Refugees from Class War


“For the vineyard of the Lord of hosts is the house of Israel, and the people of Judah are God’s pleasant planting; God expected justice, but saw bloodshed; righteousness, but heard a cry! Ah, you who join house to house, who add field to field, until there is room for no one but you, and you are left to live alone in the midst of the land!” (Isaiah 5:7-8).

This morning as I walked through the living room of Manna House, Bert stopped me and said, “We are refugees, refugees from class war.” The house was packed with people, as was the front yard. A steady wind intensified the morning cold. Guests from the streets wrapped their hands around their recently filled coffee cups, trying to get warmth back into frozen fingers. Last week a guest told me, “We’re refugees from Mississippi.” Another guest responded, “I’m a refugee from Arkansas.”
                Later in the morning, still thinking about refugees, I asked a guest where he was from. “Eritrea,” he said, “I couldn’t live there anymore.” According to Human Rights Watch, the Eritrea government's human rights record is one of the worst in the world.
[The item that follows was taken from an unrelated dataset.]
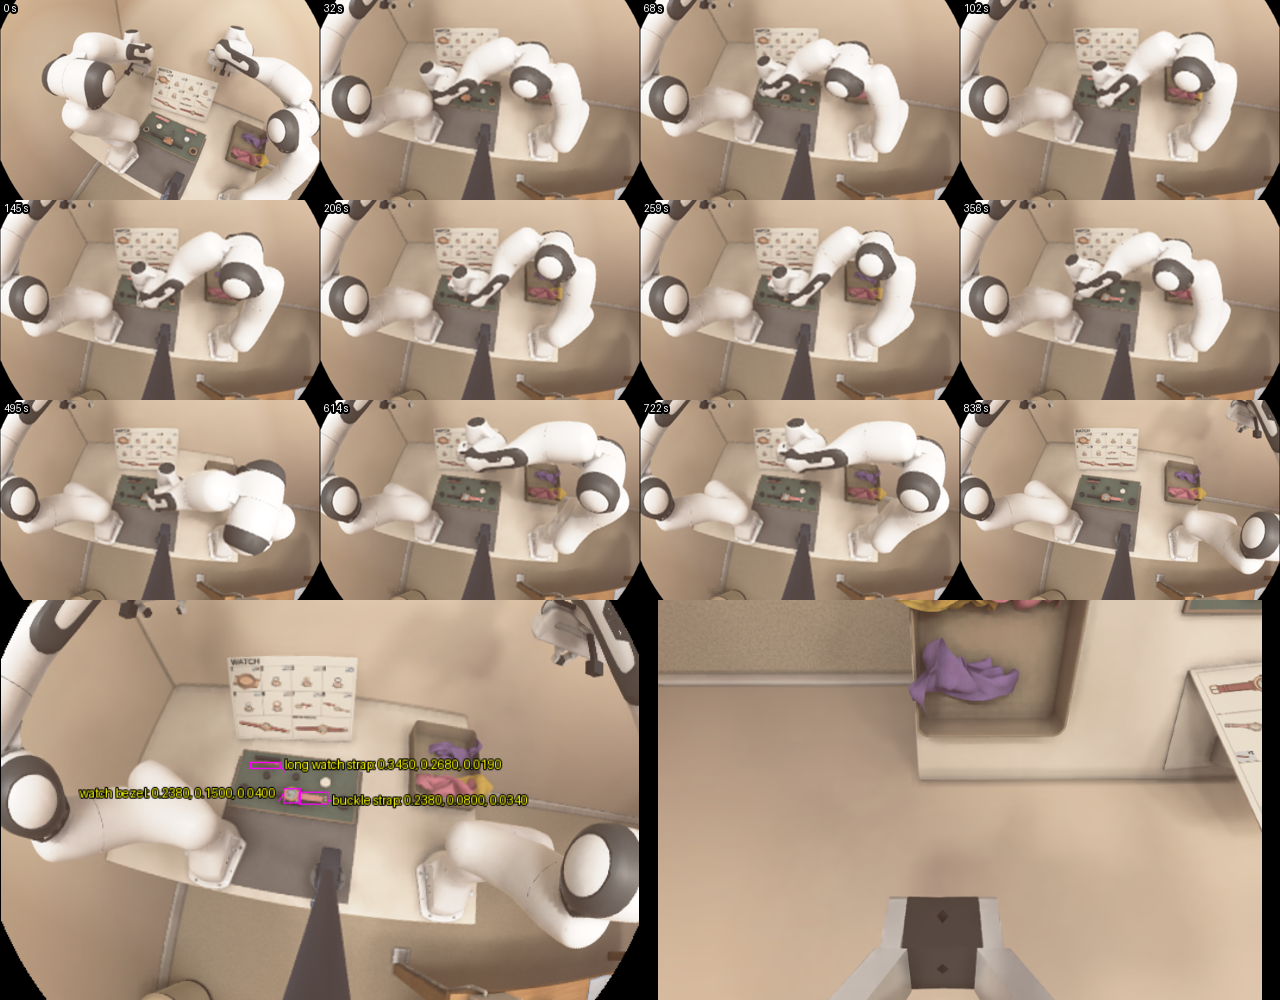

Over the years we have had refugees from Mexico and Vietnam, and perhaps other countries. Still most of the refugees at Manna House are “internal refugees” from right here in the U.S.A.
                Neither Bert nor the other guests I talked with begrudged admitting refugees from Syria. They just wanted to make clear they knew the suffering of refugees. They, too, had to move because life was no longer tenable where they were. Sometimes it was job loss. Sometimes violence or the threat of violence. They, too, faced suspicion and even hatred and harassment as they sought to find a new place to live. They, too, know what it is like to be unwanted. They, too, have experienced relying upon the hospitality of others in order to survive.
                In the past week, as the debate about lettering Syrian refugees enter the U.S. has raged, some who oppose letting them in have claimed the U.S. should first take care of the homeless, especially homeless veterans. I have my doubts that those making that claim have actually ever really cared about people on the streets or veterans. I think that way because it was mostly Republican leadership rejecting admitting the Syrian refugees, and their record on providing services to people experiencing homelessness, including homeless veterans, is not exactly laudable. They also lead the charge for cutting any “welfare” programs, including social security.
                Bert, I think, got it right. He and others who come to Manna House are refugees from class war. The prophet Isaiah, saw class war as waged by the wealthy upon the poor as a rejection of God. Wealth which God intended to be distributed justly ended up in the hands of a few. In this class war, Manna House is a refugee center. Shelters are refugee camps. Class war (and so often joined with race war) drives people out of homes and into the streets. And then once in the streets, the powers that be see “the homeless” as a threat. So laws are passed against “aggressive panhandling,” and “urban camping” or “climbing a park structure” (the charge for sleeping on a park bench).
                How to respond to refugees? Prophets like Isaiah knew the God of the Exodus. This God stood first with slaves, and then with refugees from slavery, and finally reminded them once they had their own land, “You shall neither wrong strangers, nor oppress them: for you were strangers in the land of Egypt” (Exodus 21:23). And then Jesus took it a step further. He urged his disciples to feed the hungry, give drink to the thirsty, clothing to the naked, welcome to the stranger, and visit those sick or imprisoned. Remember, he said, “Whatever you do unto the least of these you do unto me” (Matthew 25:40, 45).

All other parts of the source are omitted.